Years ago, while directing a nonprofit professional dance company and running a growing studio, I faced the kind of exhaustion that many entrepreneurs know too well. Every day felt like a sprint to manage rehearsals, finances, marketing, and morale. I loved my work deeply, but I was burning out. One night, after a long tech rehearsal, I looked around at my team—dancers practicing late into the evening, volunteers cleaning up without being asked, mentors cheering us on and advocating for us—and I realized something profound: our greatest strength wasn’t just talent or commitment. It was how we made each other feel.


That realization refined my entire leadership philosophy. I started being even more intentional about weaving “thank you” or “I appreciate you” into every interaction.
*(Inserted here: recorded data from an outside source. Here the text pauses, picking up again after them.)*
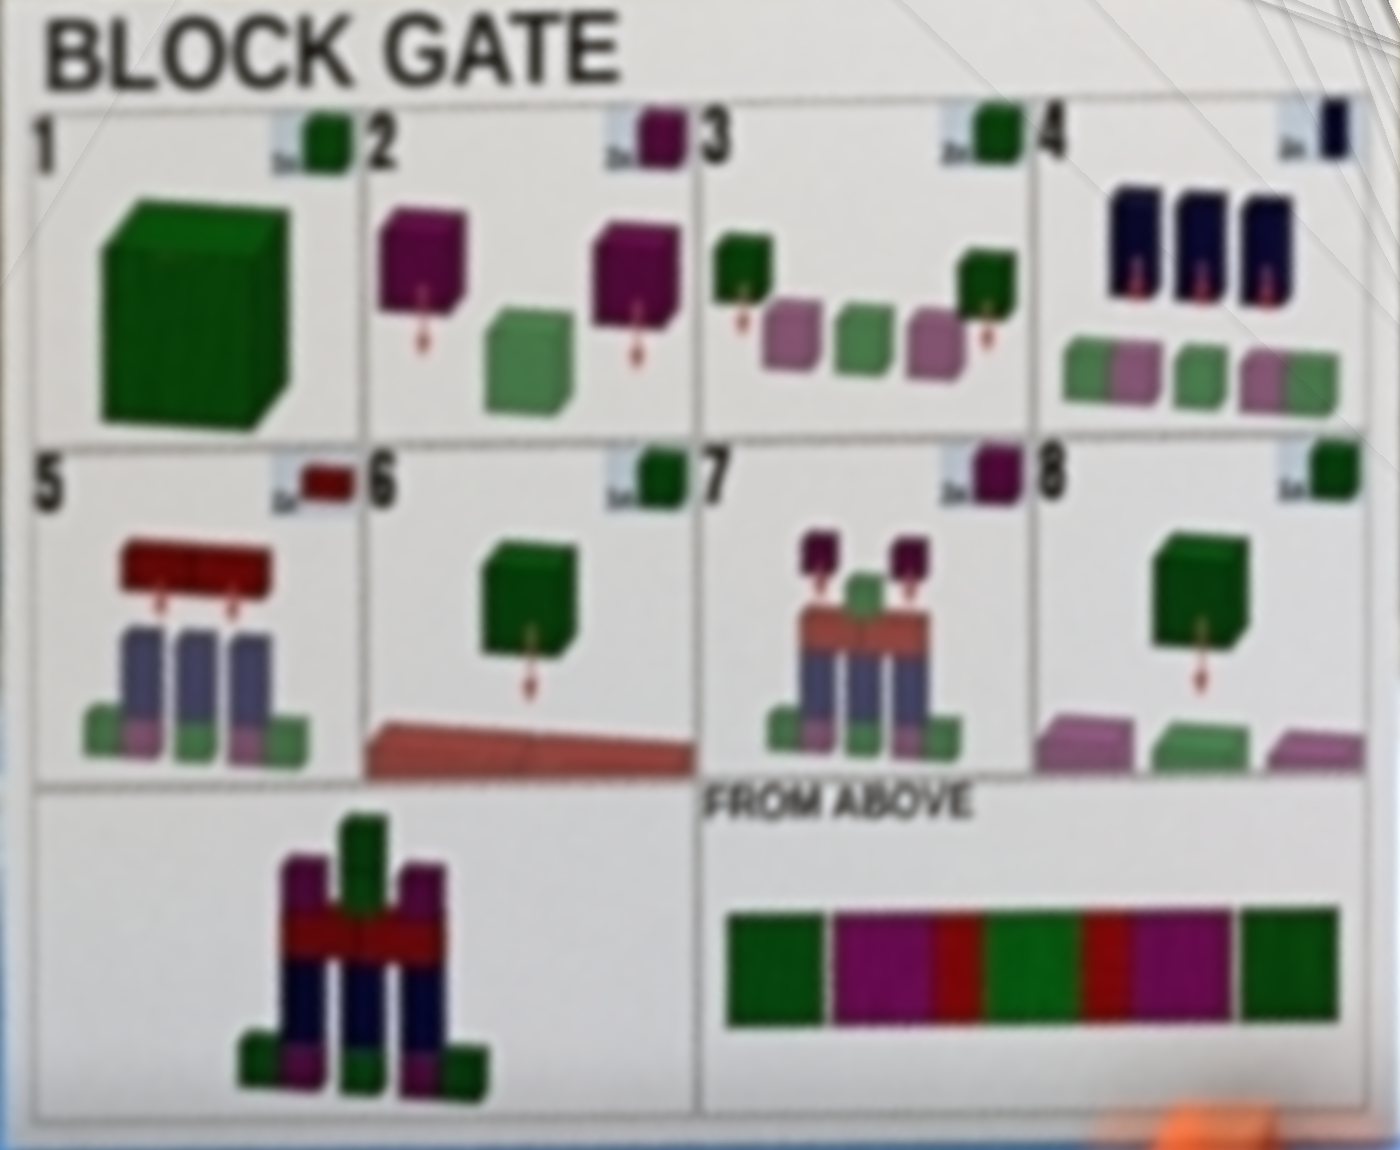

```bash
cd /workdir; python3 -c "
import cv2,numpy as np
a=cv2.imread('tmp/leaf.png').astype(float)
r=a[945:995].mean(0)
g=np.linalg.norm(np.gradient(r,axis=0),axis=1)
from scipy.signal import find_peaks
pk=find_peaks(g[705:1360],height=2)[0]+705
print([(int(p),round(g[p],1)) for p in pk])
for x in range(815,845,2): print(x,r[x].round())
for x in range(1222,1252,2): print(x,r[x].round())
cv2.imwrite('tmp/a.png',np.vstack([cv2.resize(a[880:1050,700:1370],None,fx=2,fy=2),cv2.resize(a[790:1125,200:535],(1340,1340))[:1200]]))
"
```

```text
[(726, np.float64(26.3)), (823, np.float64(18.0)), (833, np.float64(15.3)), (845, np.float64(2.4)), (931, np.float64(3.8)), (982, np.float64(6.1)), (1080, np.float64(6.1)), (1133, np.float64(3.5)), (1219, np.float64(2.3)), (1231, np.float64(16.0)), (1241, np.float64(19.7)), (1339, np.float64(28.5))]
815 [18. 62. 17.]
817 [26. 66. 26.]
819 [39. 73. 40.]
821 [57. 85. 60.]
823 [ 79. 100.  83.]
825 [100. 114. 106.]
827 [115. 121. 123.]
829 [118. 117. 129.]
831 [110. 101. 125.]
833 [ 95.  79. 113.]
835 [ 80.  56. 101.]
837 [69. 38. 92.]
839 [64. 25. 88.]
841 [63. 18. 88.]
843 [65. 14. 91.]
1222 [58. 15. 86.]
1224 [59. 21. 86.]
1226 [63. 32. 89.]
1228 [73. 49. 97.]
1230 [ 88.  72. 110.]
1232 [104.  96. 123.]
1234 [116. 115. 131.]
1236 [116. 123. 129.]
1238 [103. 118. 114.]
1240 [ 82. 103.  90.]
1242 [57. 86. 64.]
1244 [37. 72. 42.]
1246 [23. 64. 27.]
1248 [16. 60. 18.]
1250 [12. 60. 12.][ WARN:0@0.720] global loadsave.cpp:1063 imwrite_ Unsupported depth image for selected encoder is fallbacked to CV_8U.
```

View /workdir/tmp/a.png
Gratitude became a strategic choice. I wrote personalized notes. I celebrated small wins publicly. I built acknowledgment into the rhythm of our rehearsals, meetings, and performances.


The results were immediate and measurable. Collaboration deepened, and creativity flourished. Perhaps more importantly, we all found joy in our daily work. The risk, of course, was that leading with gratitude could have been mistaken for softness, or the perception that empathy could dilute authority. But I discovered the opposite. Gratitude, when authentic, doesn’t weaken leadership—it anchors it. It transforms authority into influence.


That lesson has followed me through every chapter since, into corporate marketing leadership, entrepreneurship, and now my work as Director of Marketing & Engagement for a medtech consulting company, Project Medtech. Whether I’m guiding a marketing team, coaching founders, or managing high-stakes client launches, gratitude remains the core of my leadership playbook.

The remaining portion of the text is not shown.